A total of 31 APIs were detected, with the most common being cetirizine, metformin and fexofenadine.

Metformin, caffeine and paracetamol showed the highest mean concentrations.

Researchers examined 54 sites in 37 rivers across Dartmoor, Exmoor, Lake District, New Forest, North York Moors, Northumberland, Peak District, South Downs, the Broads and the Yorkshire Dales.

They used The Rivers Trust Sewage Map to select sites that were upstream and downstream of wastewater inputs.

Samples were collected from the sites in winter — between 14 February and 1 March — and summer — between 1 and 18 August — of 2022.

APIs were detected in at least one of the two sampling seasons at all of the sites monitored in each national park, except from the Lake District and Yorkshire Dales.

“While total API concentrations were generally lower than seen previously in UK cities, locations in the Peak District and Exmoor had higher concentrations than most city rivers,” the authors said.

They noted that 14 locations had “concentrations of either amitriptyline, carbamazepine, clarithromycin, diltiazem, metformin, paracetamol, or propranolol above levels of concern for fish, invertebrates, and algae or for selection for antimicrobial resistance”.

“Therefore, API pollution of the English national parks appears to pose risks to ecological health and potentially human health through recreational water use.

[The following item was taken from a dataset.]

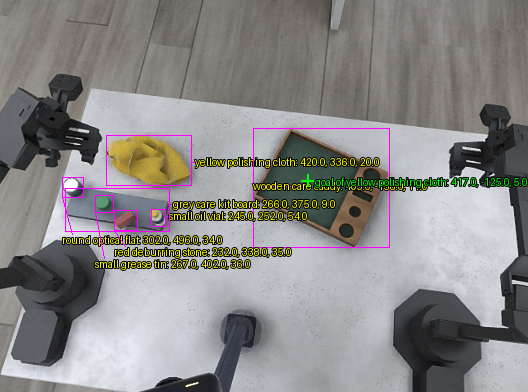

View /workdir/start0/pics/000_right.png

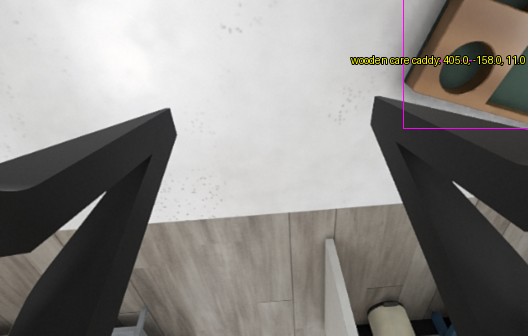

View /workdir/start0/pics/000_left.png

“Given that these parks are biodiversity hotspots with protected ecosystems, there is an urgent need for improved monitoring and management of pharmaceutical pollution and pollution more generally not only in national parks in England but also in similar environments across the world,” they added.

Researchers revealed in 2022 that more than a quarter of water samples taken from 258 rivers across the world contained “potentially harmful concentrations” of APIs.

They found that carbamazepine, metformin and caffeine were the most frequently detected APIs, having been detected at more than half of the sites tested and also raised concerns about antimicrobial resistance (AMR).

AMR is a growing concern, with the World Health Organization estimating that bacterial AMR was “directly responsible for 1.27 million global deaths in 2019 and contributed to 4.95 million deaths”.

Commenting on the study, Andrew Singer, principal scientist at the UK Centre for Ecology and Hydrology, told The Pharmaceutical Journal: “API pollution is ubiquitous not only nationally but internationally, and our parks are just one more of the places you can find them.

“This study points out that parks are unique in that they have huge seasonal shifts in wastewater load — ramping up many-fold in the summer.

“As we are finding out, the infrastructure to carry and treat sewage falls well short of what’s needed across the UK, so it isn’t surprising that our parks are also suffering,” he added.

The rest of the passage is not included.